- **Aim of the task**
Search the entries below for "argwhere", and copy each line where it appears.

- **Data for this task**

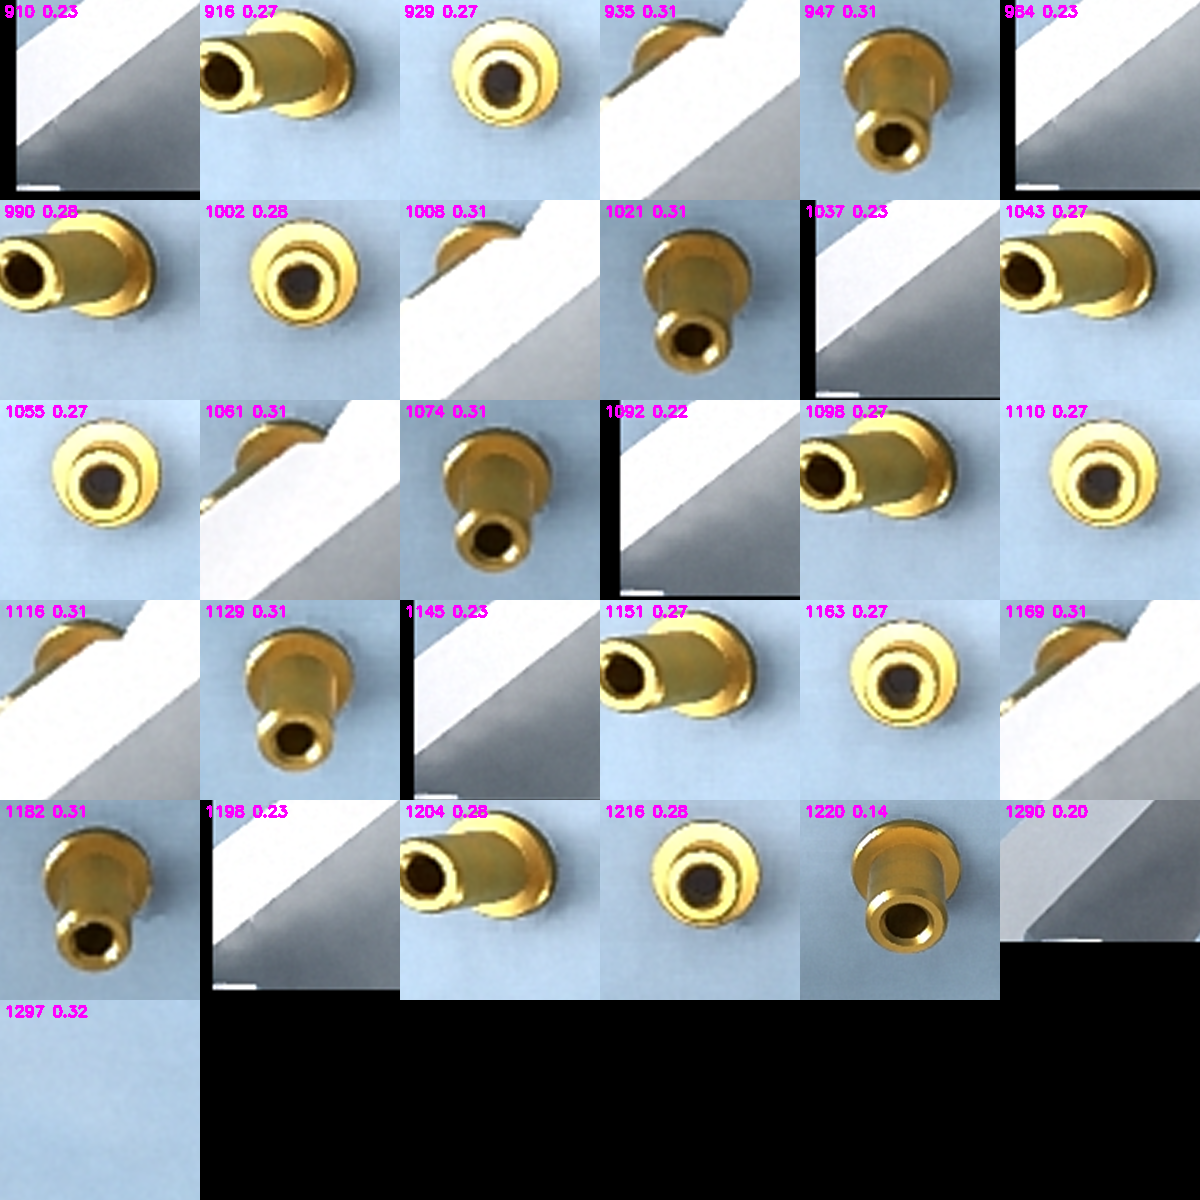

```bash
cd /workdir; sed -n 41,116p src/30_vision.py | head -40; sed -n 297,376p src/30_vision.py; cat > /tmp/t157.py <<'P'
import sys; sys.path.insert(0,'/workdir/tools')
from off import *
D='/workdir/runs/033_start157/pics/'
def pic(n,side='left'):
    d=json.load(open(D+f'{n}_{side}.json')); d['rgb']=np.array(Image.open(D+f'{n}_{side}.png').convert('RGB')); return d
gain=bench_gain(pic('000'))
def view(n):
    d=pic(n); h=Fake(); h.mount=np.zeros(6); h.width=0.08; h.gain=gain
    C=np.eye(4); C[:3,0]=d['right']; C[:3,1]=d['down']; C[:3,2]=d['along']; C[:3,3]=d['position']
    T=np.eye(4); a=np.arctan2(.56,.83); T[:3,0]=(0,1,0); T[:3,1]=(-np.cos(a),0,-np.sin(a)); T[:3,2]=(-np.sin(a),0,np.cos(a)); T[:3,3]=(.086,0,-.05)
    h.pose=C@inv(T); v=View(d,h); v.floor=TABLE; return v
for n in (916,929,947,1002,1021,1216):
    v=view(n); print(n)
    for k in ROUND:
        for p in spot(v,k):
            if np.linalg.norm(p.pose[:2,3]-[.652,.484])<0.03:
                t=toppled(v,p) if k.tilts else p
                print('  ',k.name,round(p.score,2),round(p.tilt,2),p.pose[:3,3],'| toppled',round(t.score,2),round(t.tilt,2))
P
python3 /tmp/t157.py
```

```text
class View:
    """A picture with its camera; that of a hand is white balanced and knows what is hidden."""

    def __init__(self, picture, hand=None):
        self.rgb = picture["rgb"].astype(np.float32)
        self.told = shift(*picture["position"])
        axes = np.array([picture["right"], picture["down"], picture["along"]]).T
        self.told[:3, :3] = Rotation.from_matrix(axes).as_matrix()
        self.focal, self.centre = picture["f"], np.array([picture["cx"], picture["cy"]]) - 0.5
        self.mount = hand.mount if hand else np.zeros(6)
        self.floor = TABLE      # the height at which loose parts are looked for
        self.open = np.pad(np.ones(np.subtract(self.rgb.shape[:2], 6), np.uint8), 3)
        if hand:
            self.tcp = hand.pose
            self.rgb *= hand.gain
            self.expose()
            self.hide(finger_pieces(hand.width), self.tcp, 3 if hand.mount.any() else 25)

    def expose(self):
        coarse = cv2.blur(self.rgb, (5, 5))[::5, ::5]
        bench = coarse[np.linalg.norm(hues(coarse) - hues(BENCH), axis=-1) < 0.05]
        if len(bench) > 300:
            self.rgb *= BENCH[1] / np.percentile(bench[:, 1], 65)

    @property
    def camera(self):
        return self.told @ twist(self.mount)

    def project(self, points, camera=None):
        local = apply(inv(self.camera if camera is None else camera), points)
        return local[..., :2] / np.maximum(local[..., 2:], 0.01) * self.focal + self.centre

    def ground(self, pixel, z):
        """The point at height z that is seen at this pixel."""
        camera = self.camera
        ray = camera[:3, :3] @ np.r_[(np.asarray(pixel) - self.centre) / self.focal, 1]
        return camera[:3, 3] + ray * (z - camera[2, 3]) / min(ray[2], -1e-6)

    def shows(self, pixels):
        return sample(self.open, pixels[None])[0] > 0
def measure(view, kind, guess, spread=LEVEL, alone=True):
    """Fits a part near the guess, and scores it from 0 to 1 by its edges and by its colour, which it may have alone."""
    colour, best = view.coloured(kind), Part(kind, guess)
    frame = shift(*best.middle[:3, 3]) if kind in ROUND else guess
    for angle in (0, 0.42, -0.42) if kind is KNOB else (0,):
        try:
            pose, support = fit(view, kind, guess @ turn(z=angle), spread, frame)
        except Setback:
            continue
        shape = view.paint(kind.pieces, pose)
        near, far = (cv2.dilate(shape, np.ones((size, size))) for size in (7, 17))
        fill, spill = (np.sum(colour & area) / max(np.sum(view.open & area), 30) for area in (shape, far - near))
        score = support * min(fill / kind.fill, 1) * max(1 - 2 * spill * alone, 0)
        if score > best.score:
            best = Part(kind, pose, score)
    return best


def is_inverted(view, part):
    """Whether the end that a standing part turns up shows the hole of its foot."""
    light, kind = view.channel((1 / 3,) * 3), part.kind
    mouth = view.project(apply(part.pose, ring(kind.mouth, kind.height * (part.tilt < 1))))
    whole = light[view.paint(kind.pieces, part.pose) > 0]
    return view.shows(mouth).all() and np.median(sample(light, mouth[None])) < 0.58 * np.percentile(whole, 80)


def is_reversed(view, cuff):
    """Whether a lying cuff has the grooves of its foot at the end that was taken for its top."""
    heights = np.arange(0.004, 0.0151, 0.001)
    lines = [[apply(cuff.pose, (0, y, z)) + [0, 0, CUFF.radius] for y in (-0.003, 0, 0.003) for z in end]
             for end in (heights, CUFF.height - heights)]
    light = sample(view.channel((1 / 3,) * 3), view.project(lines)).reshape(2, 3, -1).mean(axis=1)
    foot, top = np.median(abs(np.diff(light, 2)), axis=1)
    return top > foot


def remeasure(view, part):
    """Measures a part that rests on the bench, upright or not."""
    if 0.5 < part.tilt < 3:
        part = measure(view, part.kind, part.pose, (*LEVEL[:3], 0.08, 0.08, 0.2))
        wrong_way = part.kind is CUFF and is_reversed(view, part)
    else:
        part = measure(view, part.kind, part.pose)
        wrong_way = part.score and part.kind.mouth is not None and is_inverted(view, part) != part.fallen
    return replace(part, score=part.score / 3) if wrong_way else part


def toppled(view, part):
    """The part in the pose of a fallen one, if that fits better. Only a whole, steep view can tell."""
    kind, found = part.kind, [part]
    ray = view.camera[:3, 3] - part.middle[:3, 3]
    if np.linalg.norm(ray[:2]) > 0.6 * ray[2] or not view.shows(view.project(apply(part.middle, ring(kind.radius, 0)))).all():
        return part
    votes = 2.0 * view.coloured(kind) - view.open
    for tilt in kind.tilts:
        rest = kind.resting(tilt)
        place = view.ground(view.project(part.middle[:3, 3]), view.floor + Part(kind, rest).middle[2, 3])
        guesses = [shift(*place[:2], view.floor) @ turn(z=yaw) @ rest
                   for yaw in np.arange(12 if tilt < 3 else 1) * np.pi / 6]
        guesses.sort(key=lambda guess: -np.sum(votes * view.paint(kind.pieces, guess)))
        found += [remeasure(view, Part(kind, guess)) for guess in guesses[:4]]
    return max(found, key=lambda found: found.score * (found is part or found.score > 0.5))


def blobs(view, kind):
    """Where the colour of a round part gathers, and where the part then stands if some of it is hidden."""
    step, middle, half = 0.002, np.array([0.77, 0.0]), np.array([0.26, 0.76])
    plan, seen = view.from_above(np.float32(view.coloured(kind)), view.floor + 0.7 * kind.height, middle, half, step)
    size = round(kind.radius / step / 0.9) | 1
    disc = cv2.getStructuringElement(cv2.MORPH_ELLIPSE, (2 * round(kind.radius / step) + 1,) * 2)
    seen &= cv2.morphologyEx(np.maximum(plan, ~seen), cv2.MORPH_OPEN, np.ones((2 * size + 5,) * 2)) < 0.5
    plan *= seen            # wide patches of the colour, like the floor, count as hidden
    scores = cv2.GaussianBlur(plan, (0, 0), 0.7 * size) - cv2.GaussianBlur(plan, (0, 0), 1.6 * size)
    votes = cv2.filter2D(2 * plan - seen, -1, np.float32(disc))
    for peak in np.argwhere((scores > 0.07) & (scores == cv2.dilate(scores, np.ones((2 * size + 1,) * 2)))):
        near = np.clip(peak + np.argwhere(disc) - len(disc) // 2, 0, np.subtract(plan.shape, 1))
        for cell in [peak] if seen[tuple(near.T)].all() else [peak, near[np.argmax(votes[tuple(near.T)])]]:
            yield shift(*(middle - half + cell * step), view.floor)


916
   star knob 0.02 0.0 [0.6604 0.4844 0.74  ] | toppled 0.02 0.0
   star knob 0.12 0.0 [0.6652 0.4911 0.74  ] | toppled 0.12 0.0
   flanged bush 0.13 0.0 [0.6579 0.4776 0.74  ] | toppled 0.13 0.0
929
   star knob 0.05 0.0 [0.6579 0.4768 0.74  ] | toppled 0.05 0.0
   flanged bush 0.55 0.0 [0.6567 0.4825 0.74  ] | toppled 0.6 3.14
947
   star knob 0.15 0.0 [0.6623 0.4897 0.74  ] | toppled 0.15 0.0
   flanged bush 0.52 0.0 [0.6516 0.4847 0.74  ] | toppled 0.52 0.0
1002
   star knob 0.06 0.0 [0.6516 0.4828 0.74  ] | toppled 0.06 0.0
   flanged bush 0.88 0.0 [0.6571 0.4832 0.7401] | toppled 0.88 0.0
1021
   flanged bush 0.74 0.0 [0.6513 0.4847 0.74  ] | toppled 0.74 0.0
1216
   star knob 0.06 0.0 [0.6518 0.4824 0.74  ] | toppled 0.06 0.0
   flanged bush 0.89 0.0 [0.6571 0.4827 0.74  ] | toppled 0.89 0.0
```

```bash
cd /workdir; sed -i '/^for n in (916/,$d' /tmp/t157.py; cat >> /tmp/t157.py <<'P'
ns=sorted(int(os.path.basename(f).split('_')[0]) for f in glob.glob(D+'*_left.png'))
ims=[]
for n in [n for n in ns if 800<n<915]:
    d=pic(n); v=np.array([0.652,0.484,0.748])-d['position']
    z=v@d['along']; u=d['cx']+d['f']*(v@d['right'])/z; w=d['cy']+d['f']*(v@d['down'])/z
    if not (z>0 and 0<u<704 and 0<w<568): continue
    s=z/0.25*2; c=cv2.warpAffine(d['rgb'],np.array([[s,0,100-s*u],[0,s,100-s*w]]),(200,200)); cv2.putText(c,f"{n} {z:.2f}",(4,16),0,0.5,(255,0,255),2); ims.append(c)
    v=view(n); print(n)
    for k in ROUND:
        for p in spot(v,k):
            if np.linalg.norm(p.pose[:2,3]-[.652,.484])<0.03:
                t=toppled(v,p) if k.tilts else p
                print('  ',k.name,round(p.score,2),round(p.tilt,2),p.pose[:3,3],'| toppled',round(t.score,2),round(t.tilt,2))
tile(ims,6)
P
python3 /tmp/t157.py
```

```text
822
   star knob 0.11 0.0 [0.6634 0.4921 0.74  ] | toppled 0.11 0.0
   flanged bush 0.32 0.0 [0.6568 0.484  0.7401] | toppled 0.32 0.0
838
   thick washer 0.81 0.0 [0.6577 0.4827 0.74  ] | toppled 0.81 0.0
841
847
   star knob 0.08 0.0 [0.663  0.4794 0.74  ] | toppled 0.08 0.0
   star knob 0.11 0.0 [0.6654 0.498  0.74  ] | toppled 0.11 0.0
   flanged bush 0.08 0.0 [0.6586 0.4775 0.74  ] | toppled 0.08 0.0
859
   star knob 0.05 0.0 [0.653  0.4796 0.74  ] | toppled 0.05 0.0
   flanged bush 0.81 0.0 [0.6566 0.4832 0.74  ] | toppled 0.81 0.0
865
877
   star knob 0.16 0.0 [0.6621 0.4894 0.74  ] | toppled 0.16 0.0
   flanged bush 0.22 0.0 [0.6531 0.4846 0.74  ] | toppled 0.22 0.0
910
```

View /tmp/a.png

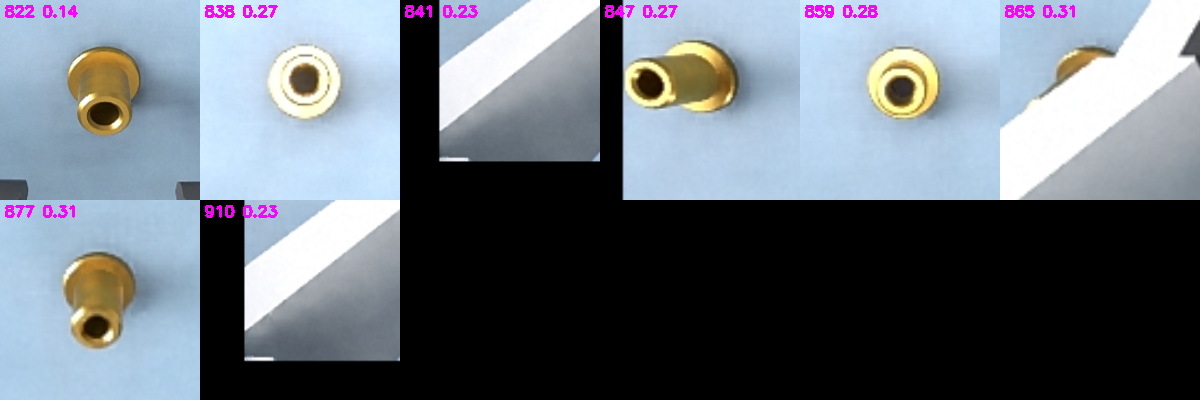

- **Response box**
    for peak in np.argwhere((scores > 0.07) & (scores == cv2.dilate(scores, np.ones((2 * size + 1,) * 2)))):
        near = np.clip(peak + np.argwhere(disc) - len(disc) // 2, 0, np.subtract(plan.shape, 1))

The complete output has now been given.